Ma il sole si è fatto più alto; il suo disco sfavilla; lo sguardo più no’l sostiene.... Ahimè! gli alberi perdono a ciocche a ciocche la loro chioma posticcia; la natura ha spogliata la sua candida veste; i suoi brillanti sfumano, come le giovanili illusioni; rimane il nudo inverno, colle sue foreste brune e scheletrite, coll’erbe gialle e stecchite, co’ torrenti ghiacciati, col gelato suo soffio, co’ suoi brevi splendori, col suo morto silenzio. Solo, sparsi sui colli più aprichi, i radi sempreverdi custodiscono gelosi il colore della speranza. L’inverno è la realtà della vita, co’ suoi disinganni, co’ suoi dolori e le cure e le angoscie; la realtà della vita ove il godere, che è così scarso, anzichè nel conseguimento, sta nella speranza del bene.
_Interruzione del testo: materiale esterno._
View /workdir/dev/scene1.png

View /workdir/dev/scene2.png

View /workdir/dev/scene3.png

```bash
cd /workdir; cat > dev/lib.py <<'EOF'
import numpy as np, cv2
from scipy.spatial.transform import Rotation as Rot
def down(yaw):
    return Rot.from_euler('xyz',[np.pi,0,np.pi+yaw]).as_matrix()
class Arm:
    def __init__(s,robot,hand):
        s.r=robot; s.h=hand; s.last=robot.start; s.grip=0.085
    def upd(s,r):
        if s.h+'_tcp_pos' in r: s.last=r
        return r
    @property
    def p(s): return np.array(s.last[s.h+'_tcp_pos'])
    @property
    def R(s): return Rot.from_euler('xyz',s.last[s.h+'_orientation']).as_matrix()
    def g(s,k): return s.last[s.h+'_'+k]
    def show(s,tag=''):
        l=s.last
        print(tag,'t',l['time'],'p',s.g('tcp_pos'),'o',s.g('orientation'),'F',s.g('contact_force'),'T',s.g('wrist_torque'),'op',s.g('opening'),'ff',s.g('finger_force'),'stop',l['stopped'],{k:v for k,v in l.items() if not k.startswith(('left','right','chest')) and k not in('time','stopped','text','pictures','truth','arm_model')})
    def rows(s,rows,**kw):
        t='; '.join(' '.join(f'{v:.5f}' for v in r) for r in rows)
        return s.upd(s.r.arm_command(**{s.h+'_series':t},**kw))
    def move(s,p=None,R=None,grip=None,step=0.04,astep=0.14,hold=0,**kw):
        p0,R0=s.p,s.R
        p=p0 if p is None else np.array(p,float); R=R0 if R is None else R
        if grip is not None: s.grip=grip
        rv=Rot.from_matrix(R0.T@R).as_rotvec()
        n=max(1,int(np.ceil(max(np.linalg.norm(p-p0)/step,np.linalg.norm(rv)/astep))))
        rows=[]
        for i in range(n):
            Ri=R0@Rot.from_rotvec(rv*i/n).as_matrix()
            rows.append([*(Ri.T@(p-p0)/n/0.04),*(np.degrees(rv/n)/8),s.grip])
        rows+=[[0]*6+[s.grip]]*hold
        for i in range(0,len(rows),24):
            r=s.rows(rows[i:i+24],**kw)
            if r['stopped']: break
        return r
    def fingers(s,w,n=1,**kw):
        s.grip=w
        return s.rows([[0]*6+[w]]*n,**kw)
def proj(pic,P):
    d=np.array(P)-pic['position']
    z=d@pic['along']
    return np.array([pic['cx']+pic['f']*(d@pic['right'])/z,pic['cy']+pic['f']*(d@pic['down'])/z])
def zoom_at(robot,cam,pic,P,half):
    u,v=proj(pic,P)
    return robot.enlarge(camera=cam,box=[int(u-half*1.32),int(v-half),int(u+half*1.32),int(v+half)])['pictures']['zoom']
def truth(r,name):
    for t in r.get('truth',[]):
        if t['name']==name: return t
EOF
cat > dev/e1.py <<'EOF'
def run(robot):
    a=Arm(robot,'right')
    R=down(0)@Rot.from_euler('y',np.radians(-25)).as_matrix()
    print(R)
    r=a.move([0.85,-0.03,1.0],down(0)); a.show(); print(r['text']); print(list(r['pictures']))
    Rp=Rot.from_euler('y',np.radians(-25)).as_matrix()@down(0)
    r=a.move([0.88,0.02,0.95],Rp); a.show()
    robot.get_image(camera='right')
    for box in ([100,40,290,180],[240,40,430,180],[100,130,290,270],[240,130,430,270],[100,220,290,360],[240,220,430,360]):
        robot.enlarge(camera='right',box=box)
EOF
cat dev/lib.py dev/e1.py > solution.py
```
2. Venuta la sera, una nebbia folta, immobile e serrata come un lago di acqua stagnante, levossi sull’orizzonte, riempiendo le vie, i giardini, i cortili, le porte delle case. Dai vetri appannati e goccianti del mio studiolo, la nebbia traspariva come una bigia muraglia edificata contro alla casa senza alcun distacco. Solo i più vicini dei fanali a gaz, trasparendo d’in sulla via, rompevano il bigio uniforme di quella muraglia, come piccole radure nel fitto di un cielo piovoso e nero. Era una di quelle freddissime sere d’inverno in cui volentieri ci condanniamo a stare in casa. Ma il pensiero mi portò, mio malgrado, al solito ritrovo de’ miei nipoti, a cui avevo fatto sperare la solita conversazione. Che fare? Sentivo, a dir vero, un po ’ di rimorso di tradire l’aspettazione di quei buoni giovanetti e delle mamme, le quali contavano sulla mia conversazione, come sopra uno specifico per tenerli occupati e quieti. Ma una leggera costipazione, un po’ di tosse, mi porgevano una scusa.... un pretesto. Poi, dicevo fra me,

  1. I pulviscoli di neve, quando cadono radi e gelati, raccolti sopra un panno nero mostrano (solo talvolta al piano ma sovente nelle Alpi) le più svariate ed eleganti figure di stelle raggianti, di croci stellate, così belle, che è un desio a vederle. Ognuna di quelle stelle è un gruppo di cristalli di ghiaccio.